An economic 'emergency'? Israel's high-tech exports down by one third
On Tuesday, Central Bureau of Statistics published particularly alarming export data, which show an annualized 13% drop in exports in February-April 2014, after a 1.3% annualized increase in November-January. Industrial exports - Israel's growth engine - fell at the same rate.
More worrying, high-tech exports, which account for 44% of industrial exports excluding diamonds, fell by an annualized 5.4% in February-April, after rising by an annualized 15% in the three preceding months.
In seasonally-adjusted figures, high-tech exports fell 33% between February and April. Mixed-high tech exports (36% of industrial exports) fell by an annualized 18% in February-April, driven by a 26% drop in exports of chemicals and chemical products.
"This is an emergency, which requires an immediate response to stem the slide. The responsibility for dealing with the crisis is on the shoulders of the government and the Bank of Israel," saidManufacturers Association of Israel president Zvika Oren. "So long as the shekel strengthens, industrial exports will continue to fall along with the competitiveness of the Israeli economy. Manufacturing in Israel will contract, costing jobs. Since the beginning of the year, almost 800 manufacturing employee have been fired. If nothing is done to stem the slide, the crisis will only worsen."
Oren again called on the government to take urgent action to restrain the shekel through massive purchases of dollars. He said that the government and the Bank of Israel should set the shekel-dollar exchange rate at NIS 3.80/$, similar to actions taken by the Czech Republic and Switzerland.

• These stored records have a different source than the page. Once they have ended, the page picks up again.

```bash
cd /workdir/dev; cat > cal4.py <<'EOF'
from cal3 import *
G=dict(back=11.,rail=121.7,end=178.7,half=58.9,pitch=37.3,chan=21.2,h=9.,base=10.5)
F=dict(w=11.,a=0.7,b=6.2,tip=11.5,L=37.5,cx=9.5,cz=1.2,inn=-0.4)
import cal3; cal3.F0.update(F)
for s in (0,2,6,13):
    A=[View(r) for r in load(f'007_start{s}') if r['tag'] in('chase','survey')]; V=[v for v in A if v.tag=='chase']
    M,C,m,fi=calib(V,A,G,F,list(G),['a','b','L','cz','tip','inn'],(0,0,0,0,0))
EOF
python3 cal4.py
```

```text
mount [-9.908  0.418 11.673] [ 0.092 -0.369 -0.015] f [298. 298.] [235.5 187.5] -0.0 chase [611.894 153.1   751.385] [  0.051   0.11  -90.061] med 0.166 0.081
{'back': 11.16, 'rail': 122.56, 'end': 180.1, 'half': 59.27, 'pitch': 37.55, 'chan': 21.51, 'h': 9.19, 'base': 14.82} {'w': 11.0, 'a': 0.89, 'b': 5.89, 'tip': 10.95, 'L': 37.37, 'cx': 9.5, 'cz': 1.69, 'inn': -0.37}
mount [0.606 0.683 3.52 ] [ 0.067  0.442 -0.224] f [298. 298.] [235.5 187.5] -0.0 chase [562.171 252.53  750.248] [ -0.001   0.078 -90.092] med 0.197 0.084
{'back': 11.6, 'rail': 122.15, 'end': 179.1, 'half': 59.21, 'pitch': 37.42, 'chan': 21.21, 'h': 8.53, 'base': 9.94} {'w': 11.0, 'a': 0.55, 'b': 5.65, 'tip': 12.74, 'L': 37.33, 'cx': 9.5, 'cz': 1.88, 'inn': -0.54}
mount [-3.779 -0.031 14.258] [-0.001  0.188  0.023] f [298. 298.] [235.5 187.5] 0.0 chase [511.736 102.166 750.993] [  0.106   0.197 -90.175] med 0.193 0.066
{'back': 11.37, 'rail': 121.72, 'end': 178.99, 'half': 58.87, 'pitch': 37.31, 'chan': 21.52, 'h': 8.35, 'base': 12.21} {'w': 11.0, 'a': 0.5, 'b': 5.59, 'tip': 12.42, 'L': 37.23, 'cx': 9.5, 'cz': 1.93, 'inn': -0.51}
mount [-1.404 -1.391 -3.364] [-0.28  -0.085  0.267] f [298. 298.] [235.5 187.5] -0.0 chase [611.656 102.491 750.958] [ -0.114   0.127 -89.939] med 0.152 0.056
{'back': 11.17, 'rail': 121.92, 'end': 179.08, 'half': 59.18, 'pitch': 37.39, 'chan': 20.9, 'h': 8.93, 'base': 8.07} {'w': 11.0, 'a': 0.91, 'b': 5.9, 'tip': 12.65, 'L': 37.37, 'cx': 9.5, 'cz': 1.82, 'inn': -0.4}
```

On Monday, Bank of Israel Market Operations Department director Andrew Abir, who is responsible for dollar purchases, hinted that the central bank would not change its current policy. "What is happening in the domestic foreign exchange market is only part of the picture. The international foreign exchange market is very volatile - its fluctuations are sometimes much sharper than those of the shekel/dollar rate. A business owner needs to consider precisely what currencies are relevant to his business, and what currencies are relevant to his competitors."
Bank of Israel officials told "Globes" last week that the strong shekel was a direct consequence of the dollar's weakness on international markets, and drew attention to the dollar-euro exchange rate. They again stressed that the reference point for setting policy is not the dollar, but the real effective exchange rate (the basket of currencies of Israel's trading partners), which has not changed much since August 2013.